Петер Дам всячески старался поддержать меня. Он часто приходил мне на помощь, а когда я получал нагоняй, говорил в утешение:
— Да плюнь ты на них. От брани пока никто не помер. Другим еще хуже приходится, у нас хоть кормят хорошо.
И это была правда. Хозяйство напоминало корову, которая питается своим собственным молоком; крестьянам приходилось самим съедать почти все, что давал хутор. Однако я знал немало хуторян, которые задавали настоящие пиры, а батраков держали впроголодь. У нас же сало и цельное молоко не сходили со стола. Куры неслись где попало, и когда я находил где-нибудь на сеновале их гнездо и приносил на кухню полную шапку яиц, мы получали на обед яичницу.

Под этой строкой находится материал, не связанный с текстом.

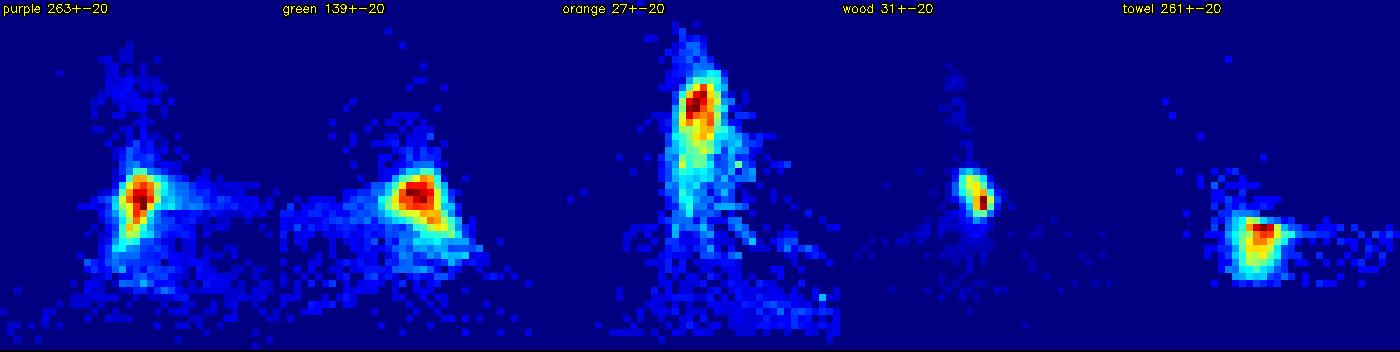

Обеды были единственной отрадой в нашем существовании, мы всегда радовались возможности посидеть и отдохнуть, ни о чем не думая. Ели мы вместе с хозяевами, и за столом почти всегда царило хорошее настроение. Сытная еда сближала всех.
— Пусть хоть какой-нибудь прок будет от всего этого добра, — вздыхал старик. — Что в брюхо пошло, с того налог не берут.
После ужина нам было некуда деваться. Коротать вечер в своей каморке мы не могли из-за страшного холода, вдобавок крысы бегали там прямо по ногам.
А в доме сидели хозяин с хозяйкой, они еще не успели надоесть друг другу и поэтому предпочитали оставаться вдвоем. Изредка мы тайком уходили со двора к батракам на соседний хутор, но это была очень рискованная затея, узнай об этом хозяин, нас потащили бы к старосте и могли бы оштрафовать.
Нам не хотелось залезать в постель сразу после ужина, — ведь душа тоже требует своего. Петер часто уходил к девушкам, в их комнату возле прачечной, — немного «развлечься», как он говорил.
— Ты тоже можешь со мной пойти, — Бенгта не прочь водиться с тобой. Хоть ты и мал, а вдвоем все веселее, чем в одиночку.
Но я слишком уставал за день и меньше всего был расположен развлекаться. Я устроил себе уголок в коровнике, перетащил туда свой зеленый сундучок и любил тихонько посидеть там, перебирая свои пожитки. На внутренней стороне крышки я начертил карандашом сто восемьдесят три палочки — они обозначали дни, которые мне предстояло провести на этом хуторе. Каждый вечер я зачеркивал одну палочку, — вот и еще день прошел и канул в вечность. Я пересчитывал палочки снова и снова, боясь зачеркнуть лишнюю. Мысль о том, что я могу пробыть здесь хоть на один день больше, чем полагалось, наполняла меня ужасом. В дальнейшем я уже ни разу так точно не рассчитывал время, даже когда спешил на свое первое свидание. Тяжело было одолевать эту гору, но я никогда не забуду того счастливого дня, когда я достиг вершины и начал спускаться вниз, — зачеркнутых палочек стало больше, чем незачеркнутых.
Срок моего рабства истекал, а дни становились все длиннее — приближалась весна. Не могу сказать, чтобы за это время я приобрел уверенность в себе, да и до того ли мне было, — хорошо, что я вообще удержался на поверхности и не пошел ко дну. Но зато я основательно научился терпению.
Сейчас, когда я пишу эти строки, в газетах появилась история одного батрачонка из Ютландии. Этот мальчик никак не мог согреться в постели, — стоило ему полежать с полчаса, как у него совершенно коченели ноги. Когда всем надоело слушать его жалобы, кто-то зашел однажды вечером в каморку и откинул одеяло с его ног; под одеялом оказалось тринадцать ужей, которые грелись возле мальчика. Кровать ему заменял ящик без дна, стоявший на голом земляном полу и набитый торфом.